WASHINGTON/DETROIT (Reuters) - The top U.S. auto safety regulator on Tuesday imposed a relatively modest $70-million fine on air-bag supplier Takata Corp 7312.T and ordered it to stop making inflators that use ammonium nitrate.
The National Highway Traffic Safety Administration cited the chemical as a factor in explosive air-bag ruptures that caused seven deaths and nearly 100 injuries in the United States.
NHTSA said millions of cars equipped with potentially defective Takata air bags may not be repaired until the end of 2019 because not enough replacement parts are available.
In an unusual move, Honda Motor Co (7267.T) said it was “deeply troubled” by evidence suggesting Takata “misrepresented and manipulated test data for certain air bag inflators.” Honda was Takata’s largest air-bag customer.
NHTSA, which is part of the U.S. Department of Transportation, accused Takata of providing “selective, incomplete or inaccurate data” from 2009 to the present.
Takata said it was committed to phasing out the use of ammonium nitrate in its inflators by the end of 2018. Its American depositary receipts closed down more than 4 percent.

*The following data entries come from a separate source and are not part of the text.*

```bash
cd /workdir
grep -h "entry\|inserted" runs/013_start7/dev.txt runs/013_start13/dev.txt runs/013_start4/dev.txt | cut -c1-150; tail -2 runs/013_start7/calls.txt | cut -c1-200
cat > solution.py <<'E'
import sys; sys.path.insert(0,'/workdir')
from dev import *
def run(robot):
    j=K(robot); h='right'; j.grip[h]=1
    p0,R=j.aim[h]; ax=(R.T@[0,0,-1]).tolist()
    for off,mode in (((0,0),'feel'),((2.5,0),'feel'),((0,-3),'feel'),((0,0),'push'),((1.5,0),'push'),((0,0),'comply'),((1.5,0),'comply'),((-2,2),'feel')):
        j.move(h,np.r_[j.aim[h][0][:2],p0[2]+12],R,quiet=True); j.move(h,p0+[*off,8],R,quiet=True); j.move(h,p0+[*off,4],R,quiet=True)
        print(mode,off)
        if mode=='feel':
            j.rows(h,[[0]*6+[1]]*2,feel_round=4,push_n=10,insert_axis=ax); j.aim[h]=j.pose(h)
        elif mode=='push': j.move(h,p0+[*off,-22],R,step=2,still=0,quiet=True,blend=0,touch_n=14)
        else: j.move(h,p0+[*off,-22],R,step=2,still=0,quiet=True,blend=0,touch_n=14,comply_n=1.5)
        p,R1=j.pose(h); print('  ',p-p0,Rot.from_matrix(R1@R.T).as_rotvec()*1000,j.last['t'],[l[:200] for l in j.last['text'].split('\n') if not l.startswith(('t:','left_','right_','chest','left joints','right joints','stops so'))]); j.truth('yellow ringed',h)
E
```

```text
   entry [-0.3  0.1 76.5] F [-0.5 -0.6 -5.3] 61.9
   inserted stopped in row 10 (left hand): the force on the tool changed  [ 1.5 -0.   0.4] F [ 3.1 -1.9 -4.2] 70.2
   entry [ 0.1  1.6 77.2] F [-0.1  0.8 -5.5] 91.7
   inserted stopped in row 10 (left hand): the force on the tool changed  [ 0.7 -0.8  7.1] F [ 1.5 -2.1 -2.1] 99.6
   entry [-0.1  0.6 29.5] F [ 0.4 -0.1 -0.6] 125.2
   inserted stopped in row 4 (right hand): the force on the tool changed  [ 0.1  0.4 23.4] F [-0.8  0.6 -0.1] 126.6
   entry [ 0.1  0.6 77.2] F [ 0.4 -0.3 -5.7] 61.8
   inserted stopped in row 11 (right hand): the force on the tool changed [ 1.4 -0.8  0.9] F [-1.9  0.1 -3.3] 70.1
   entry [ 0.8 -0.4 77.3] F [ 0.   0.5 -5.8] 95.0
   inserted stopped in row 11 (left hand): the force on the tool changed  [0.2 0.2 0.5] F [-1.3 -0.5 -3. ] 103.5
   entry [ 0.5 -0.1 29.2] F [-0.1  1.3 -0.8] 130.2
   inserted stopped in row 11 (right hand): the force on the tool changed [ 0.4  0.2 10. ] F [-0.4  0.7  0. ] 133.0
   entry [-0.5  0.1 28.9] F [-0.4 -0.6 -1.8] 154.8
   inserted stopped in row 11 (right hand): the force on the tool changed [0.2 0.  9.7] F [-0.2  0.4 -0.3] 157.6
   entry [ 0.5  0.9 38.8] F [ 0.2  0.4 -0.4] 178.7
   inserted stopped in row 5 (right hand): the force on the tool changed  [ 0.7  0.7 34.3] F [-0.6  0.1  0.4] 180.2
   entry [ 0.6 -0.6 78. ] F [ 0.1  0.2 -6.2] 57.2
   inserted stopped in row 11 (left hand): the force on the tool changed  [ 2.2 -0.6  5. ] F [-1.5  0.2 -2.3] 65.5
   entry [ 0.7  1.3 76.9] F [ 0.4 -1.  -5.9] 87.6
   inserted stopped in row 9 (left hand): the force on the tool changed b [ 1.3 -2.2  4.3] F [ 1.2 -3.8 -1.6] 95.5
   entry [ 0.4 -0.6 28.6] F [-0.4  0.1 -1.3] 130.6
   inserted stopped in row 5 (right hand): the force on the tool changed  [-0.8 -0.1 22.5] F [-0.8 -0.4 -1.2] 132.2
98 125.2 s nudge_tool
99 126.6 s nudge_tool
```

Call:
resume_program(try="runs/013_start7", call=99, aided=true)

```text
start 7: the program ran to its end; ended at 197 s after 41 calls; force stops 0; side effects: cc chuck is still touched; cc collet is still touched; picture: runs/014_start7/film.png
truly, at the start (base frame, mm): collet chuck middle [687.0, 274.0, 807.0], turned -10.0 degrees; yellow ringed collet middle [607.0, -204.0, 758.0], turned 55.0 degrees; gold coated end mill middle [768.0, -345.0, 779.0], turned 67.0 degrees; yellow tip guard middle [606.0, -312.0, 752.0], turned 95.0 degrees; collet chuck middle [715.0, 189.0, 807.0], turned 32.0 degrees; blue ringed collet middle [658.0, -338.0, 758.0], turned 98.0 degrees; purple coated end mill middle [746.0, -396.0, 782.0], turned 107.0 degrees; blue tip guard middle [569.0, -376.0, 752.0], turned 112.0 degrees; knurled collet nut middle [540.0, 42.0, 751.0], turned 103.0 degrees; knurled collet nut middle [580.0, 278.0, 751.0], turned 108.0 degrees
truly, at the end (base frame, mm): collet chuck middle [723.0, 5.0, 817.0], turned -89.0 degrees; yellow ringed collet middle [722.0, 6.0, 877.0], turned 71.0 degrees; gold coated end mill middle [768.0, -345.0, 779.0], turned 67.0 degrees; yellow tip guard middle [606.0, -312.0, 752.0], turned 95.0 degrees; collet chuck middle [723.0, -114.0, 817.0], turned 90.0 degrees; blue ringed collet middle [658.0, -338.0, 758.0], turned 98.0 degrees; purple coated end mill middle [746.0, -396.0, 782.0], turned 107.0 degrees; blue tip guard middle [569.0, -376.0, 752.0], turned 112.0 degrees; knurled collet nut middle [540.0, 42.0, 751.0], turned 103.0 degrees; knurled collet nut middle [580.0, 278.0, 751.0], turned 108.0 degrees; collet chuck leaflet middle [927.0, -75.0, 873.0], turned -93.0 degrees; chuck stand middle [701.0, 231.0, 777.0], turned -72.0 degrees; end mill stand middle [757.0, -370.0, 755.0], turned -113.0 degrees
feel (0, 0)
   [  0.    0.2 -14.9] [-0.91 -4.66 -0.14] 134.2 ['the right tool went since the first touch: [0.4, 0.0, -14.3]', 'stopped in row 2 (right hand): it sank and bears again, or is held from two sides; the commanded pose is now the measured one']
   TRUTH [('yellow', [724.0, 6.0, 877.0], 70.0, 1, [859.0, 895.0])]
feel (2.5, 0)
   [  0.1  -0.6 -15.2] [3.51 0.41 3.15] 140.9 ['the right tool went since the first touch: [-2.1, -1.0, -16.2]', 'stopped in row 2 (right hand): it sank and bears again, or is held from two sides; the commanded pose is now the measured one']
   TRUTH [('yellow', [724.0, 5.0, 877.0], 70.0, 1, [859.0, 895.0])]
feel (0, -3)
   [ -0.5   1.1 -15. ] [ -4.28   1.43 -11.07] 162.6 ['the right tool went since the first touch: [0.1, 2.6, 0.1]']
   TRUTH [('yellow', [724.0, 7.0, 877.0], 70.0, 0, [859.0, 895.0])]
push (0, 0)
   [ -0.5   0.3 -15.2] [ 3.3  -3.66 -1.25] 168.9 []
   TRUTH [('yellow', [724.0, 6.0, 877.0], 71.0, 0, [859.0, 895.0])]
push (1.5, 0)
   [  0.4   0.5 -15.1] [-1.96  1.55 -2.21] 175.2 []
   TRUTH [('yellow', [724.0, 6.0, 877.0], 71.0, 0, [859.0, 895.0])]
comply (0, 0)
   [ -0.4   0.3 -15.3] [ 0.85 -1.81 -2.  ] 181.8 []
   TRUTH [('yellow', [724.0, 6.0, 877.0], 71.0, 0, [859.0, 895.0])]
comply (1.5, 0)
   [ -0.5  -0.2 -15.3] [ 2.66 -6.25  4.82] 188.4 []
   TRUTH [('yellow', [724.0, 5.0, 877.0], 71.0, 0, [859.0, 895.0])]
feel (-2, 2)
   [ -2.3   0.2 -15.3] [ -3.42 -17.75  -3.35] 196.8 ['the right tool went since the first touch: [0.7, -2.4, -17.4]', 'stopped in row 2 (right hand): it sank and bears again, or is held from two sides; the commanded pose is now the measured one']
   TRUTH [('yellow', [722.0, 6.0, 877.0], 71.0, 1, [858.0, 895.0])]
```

In a briefing, U.S. Transportation Secretary Anthony Foxx said NHTSA had “taken Takata from being in a kicking-and-screaming mode to being part of the solution.”

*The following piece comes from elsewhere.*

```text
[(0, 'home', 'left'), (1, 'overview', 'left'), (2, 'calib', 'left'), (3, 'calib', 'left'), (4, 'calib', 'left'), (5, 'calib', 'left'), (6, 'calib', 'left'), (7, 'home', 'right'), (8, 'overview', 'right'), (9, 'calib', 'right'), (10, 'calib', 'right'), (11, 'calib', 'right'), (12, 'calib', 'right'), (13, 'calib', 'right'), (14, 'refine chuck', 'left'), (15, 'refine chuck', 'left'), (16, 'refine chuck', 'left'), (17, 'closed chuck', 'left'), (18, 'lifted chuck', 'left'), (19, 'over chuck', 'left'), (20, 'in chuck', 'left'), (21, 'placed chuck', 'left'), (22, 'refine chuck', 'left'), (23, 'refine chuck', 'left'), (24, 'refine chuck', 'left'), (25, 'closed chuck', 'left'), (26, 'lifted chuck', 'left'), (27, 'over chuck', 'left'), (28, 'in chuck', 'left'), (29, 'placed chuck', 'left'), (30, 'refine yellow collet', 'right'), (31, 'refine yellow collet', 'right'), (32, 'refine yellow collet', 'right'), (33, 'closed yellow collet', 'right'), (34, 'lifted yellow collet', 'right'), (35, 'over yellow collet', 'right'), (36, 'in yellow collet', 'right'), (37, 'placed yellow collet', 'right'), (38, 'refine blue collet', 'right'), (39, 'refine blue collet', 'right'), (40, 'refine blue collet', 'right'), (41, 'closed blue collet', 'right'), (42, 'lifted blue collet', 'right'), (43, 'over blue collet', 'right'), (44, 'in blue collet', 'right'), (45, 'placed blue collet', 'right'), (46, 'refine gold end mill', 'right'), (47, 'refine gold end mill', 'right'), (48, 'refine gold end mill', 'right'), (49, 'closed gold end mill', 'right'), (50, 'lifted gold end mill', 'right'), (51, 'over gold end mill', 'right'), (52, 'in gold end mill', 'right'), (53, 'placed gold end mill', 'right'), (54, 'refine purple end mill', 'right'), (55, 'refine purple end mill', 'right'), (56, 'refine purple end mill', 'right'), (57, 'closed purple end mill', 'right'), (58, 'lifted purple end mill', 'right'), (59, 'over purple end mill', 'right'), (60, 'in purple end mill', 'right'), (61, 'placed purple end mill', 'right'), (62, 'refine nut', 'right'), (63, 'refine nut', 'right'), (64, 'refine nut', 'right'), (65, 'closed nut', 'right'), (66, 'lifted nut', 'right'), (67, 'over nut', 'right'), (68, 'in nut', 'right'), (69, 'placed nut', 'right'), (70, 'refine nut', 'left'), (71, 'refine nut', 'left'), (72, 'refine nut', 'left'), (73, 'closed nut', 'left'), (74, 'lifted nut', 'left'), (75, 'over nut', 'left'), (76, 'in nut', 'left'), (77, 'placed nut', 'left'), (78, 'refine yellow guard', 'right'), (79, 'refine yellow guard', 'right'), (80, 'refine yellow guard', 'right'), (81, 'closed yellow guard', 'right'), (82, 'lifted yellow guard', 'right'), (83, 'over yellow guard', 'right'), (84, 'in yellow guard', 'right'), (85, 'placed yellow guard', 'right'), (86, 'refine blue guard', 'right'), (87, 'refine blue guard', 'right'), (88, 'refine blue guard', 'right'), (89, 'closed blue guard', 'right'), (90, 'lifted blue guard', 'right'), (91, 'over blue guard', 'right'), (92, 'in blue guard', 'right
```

Honda said it provided NHTSA with information from “millions of pages of Takata internal documents” that the Japanese supplier produced in connection with U.S. lawsuits.
The automaker said it had recalled 6.3 million U.S. vehicles and replaced inflators on more than 40 percent of them. Honda also said it no longer would use Takata inflators in front air bags in its future vehicles. Takata said it would pay the $70 million fine in six installments through October 2020. NHTSA said another $130 million would be due if the company does not comply or if the agency uncovers additional violations of safety regulations.
The potential total fine of $200 million is more than the $130 million that NHTSA levied earlier this year on Fiat Chrysler Automobiles (FCAU.N)(FCHA.MI) but is dwarfed by much higher penalties from other agencies.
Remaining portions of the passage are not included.